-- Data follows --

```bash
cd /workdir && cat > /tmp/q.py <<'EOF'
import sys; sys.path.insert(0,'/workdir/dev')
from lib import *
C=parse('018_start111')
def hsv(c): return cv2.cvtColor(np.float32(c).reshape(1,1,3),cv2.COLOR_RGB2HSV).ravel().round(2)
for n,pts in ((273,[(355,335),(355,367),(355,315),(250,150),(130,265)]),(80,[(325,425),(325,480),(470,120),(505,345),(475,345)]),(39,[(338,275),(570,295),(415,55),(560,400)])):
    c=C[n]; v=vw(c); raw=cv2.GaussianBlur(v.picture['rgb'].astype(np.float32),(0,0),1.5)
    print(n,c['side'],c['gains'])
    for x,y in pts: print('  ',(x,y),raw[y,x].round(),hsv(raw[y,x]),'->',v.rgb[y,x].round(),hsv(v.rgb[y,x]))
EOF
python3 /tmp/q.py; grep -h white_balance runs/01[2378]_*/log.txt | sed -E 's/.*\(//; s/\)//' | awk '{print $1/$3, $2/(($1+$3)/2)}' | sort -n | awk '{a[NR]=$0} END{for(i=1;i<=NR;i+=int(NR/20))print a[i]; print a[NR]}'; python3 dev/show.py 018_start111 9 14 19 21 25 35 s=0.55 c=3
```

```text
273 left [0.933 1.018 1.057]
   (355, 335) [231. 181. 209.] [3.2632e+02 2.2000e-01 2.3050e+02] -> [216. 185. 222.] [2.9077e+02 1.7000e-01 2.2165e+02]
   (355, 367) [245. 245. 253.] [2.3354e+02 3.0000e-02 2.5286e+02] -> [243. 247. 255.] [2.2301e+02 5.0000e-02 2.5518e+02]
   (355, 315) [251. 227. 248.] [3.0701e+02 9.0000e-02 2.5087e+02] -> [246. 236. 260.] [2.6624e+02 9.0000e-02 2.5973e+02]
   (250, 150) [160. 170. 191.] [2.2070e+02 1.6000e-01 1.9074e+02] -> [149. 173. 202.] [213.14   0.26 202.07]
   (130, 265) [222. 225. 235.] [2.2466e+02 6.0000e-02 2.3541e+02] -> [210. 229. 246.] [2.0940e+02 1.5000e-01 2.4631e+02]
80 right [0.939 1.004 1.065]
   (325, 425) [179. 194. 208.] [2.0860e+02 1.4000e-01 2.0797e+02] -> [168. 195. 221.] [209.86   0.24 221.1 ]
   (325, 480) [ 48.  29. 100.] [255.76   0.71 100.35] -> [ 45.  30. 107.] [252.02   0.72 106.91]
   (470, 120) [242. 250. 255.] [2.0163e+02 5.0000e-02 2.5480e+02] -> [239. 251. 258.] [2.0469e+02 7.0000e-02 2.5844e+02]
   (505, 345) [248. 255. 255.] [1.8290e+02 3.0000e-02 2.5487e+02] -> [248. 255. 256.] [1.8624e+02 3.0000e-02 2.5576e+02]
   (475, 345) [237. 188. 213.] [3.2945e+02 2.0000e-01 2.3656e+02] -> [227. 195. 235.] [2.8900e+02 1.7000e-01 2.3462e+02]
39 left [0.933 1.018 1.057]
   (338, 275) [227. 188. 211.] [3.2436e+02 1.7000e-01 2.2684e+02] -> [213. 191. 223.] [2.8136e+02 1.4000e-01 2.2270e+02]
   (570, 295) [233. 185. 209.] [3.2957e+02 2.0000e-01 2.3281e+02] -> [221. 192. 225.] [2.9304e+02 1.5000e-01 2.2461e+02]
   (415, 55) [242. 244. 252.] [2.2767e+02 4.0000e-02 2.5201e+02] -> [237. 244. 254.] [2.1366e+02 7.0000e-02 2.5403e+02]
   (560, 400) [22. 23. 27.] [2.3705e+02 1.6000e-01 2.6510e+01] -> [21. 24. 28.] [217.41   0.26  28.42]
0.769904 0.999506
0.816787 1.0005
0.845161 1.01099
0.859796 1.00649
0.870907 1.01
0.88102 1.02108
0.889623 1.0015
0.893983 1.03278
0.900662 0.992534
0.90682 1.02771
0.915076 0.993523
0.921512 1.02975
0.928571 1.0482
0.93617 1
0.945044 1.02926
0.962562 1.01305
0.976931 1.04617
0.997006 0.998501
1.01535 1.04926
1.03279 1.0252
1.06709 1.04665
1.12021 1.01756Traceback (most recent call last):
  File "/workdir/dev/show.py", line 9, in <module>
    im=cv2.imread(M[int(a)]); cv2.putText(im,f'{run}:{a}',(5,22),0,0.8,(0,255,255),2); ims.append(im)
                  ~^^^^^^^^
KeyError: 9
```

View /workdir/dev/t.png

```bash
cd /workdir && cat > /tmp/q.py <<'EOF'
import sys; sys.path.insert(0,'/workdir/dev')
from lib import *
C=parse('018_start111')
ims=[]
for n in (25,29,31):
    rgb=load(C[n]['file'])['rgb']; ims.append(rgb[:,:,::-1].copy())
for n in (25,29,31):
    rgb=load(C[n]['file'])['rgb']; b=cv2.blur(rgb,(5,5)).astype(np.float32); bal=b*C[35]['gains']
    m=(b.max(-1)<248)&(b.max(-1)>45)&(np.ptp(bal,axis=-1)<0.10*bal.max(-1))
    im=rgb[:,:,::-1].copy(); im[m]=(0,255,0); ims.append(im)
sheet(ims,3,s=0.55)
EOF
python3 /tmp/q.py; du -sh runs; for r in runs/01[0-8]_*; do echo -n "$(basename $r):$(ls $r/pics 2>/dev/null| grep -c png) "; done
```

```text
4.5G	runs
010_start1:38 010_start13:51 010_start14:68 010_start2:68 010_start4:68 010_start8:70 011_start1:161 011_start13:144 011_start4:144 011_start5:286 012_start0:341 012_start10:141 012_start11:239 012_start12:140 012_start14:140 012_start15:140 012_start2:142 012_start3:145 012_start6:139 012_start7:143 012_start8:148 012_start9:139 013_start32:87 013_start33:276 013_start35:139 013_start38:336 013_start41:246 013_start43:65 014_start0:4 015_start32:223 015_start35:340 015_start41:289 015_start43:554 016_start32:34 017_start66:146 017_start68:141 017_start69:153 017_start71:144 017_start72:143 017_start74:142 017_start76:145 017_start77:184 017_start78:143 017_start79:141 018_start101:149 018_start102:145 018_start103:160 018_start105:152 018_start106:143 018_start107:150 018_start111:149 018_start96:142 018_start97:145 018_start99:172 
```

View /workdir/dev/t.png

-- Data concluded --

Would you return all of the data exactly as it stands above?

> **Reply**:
```bash
cd /workdir && cat > /tmp/q.py <<'EOF'
import sys; sys.path.insert(0,'/workdir/dev')
from lib import *
C=parse('018_start111')
def hsv(c): return cv2.cvtColor(np.float32(c).reshape(1,1,3),cv2.COLOR_RGB2HSV).ravel().round(2)
for n,pts in ((273,[(355,335),(355,367),(355,315),(250,150),(130,265)]),(80,[(325,425),(325,480),(470,120),(505,345),(475,345)]),(39,[(338,275),(570,295),(415,55),(560,400)])):
    c=C[n]; v=vw(c); raw=cv2.GaussianBlur(v.picture['rgb'].astype(np.float32),(0,0),1.5)
    print(n,c['side'],c['gains'])
    for x,y in pts: print('  ',(x,y),raw[y,x].round(),hsv(raw[y,x]),'->',v.rgb[y,x].round(),hsv(v.rgb[y,x]))
EOF
python3 /tmp/q.py; grep -h white_balance runs/01[2378]_*/log.txt | sed -E 's/.*\(//; s/\)//' | awk '{print $1/$3, $2/(($1+$3)/2)}' | sort -n | awk '{a[NR]=$0} END{for(i=1;i<=NR;i+=int(NR/20))print a[i]; print a[NR]}'; python3 dev/show.py 018_start111 9 14 19 21 25 35 s=0.55 c=3
```

```text
273 left [0.933 1.018 1.057]
   (355, 335) [231. 181. 209.] [3.2632e+02 2.2000e-01 2.3050e+02] -> [216. 185. 222.] [2.9077e+02 1.7000e-01 2.2165e+02]
   (355, 367) [245. 245. 253.] [2.3354e+02 3.0000e-02 2.5286e+02] -> [243. 247. 255.] [2.2301e+02 5.0000e-02 2.5518e+02]
   (355, 315) [251. 227. 248.] [3.0701e+02 9.0000e-02 2.5087e+02] -> [246. 236. 260.] [2.6624e+02 9.0000e-02 2.5973e+02]
   (250, 150) [160. 170. 191.] [2.2070e+02 1.6000e-01 1.9074e+02] -> [149. 173. 202.] [213.14   0.26 202.07]
   (130, 265) [222. 225. 235.] [2.2466e+02 6.0000e-02 2.3541e+02] -> [210. 229. 246.] [2.0940e+02 1.5000e-01 2.4631e+02]
80 right [0.939 1.004 1.065]
   (325, 425) [179. 194. 208.] [2.0860e+02 1.4000e-01 2.0797e+02] -> [168. 195. 221.] [209.86   0.24 221.1 ]
   (325, 480) [ 48.  29. 100.] [255.76   0.71 100.35] -> [ 45.  30. 107.] [252.02   0.72 106.91]
   (470, 120) [242. 250. 255.] [2.0163e+02 5.0000e-02 2.5480e+02] -> [239. 251. 258.] [2.0469e+02 7.0000e-02 2.5844e+02]
   (505, 345) [248. 255. 255.] [1.8290e+02 3.0000e-02 2.5487e+02] -> [248. 255. 256.] [1.8624e+02 3.0000e-02 2.5576e+02]
   (475, 345) [237. 188. 213.] [3.2945e+02 2.0000e-01 2.3656e+02] -> [227. 195. 235.] [2.8900e+02 1.7000e-01 2.3462e+02]
39 left [0.933 1.018 1.057]
   (338, 275) [227. 188. 211.] [3.2436e+02 1.7000e-01 2.2684e+02] -> [213. 191. 223.] [2.8136e+02 1.4000e-01 2.2270e+02]
   (570, 295) [233. 185. 209.] [3.2957e+02 2.0000e-01 2.3281e+02] -> [221. 192. 225.] [2.9304e+02 1.5000e-01 2.2461e+02]
   (415, 55) [242. 244. 252.] [2.2767e+02 4.0000e-02 2.5201e+02] -> [237. 244. 254.] [2.1366e+02 7.0000e-02 2.5403e+02]
   (560, 400) [22. 23. 27.] [2.3705e+02 1.6000e-01 2.6510e+01] -> [21. 24. 28.] [217.41   0.26  28.42]
0.769904 0.999506
0.816787 1.0005
0.845161 1.01099
0.859796 1.00649
0.870907 1.01
0.88102 1.02108
0.889623 1.0015
0.893983 1.03278
0.900662 0.992534
0.90682 1.02771
0.915076 0.993523
0.921512 1.02975
0.928571 1.0482
0.93617 1
0.945044 1.02926
0.962562 1.01305
0.976931 1.04617
0.997006 0.998501
1.01535 1.04926
1.03279 1.0252
1.06709 1.04665
1.12021 1.01756Traceback (most recent call last):
  File "/workdir/dev/show.py", line 9, in <module>
    im=cv2.imread(M[int(a)]); cv2.putText(im,f'{run}:{a}',(5,22),0,0.8,(0,255,255),2); ims.append(im)
                  ~^^^^^^^^
KeyError: 9
```

View /workdir/dev/t.png

```bash
cd /workdir && cat > /tmp/q.py <<'EOF'
import sys; sys.path.insert(0,'/workdir/dev')
from lib import *
C=parse('018_start111')
ims=[]
for n in (25,29,31):
    rgb=load(C[n]['file'])['rgb']; ims.append(rgb[:,:,::-1].copy())
for n in (25,29,31):
    rgb=load(C[n]['file'])['rgb']; b=cv2.blur(rgb,(5,5)).astype(np.float32); bal=b*C[35]['gains']
    m=(b.max(-1)<248)&(b.max(-1)>45)&(np.ptp(bal,axis=-1)<0.10*bal.max(-1))
    im=rgb[:,:,::-1].copy(); im[m]=(0,255,0); ims.append(im)
sheet(ims,3,s=0.55)
EOF
python3 /tmp/q.py; du -sh runs; for r in runs/01[0-8]_*; do echo -n "$(basename $r):$(ls $r/pics 2>/dev/null| grep -c png) "; done
```

```text
4.5G	runs
010_start1:38 010_start13:51 010_start14:68 010_start2:68 010_start4:68 010_start8:70 011_start1:161 011_start13:144 011_start4:144 011_start5:286 012_start0:341 012_start10:141 012_start11:239 012_start12:140 012_start14:140 012_start15:140 012_start2:142 012_start3:145 012_start6:139 012_start7:143 012_start8:148 012_start9:139 013_start32:87 013_start33:276 013_start35:139 013_start38:336 013_start41:246 013_start43:65 014_start0:4 015_start32:223 015_start35:340 015_start41:289 015_start43:554 016_start32:34 017_start66:146 017_start68:141 017_start69:153 017_start71:144 017_start72:143 017_start74:142 017_start76:145 017_start77:184 017_start78:143 017_start79:141 018_start101:149 018_start102:145 018_start103:160 018_start105:152 018_start106:143 018_start107:150 018_start111:149 018_start96:142 018_start97:145 018_start99:172 
```

View /workdir/dev/t.png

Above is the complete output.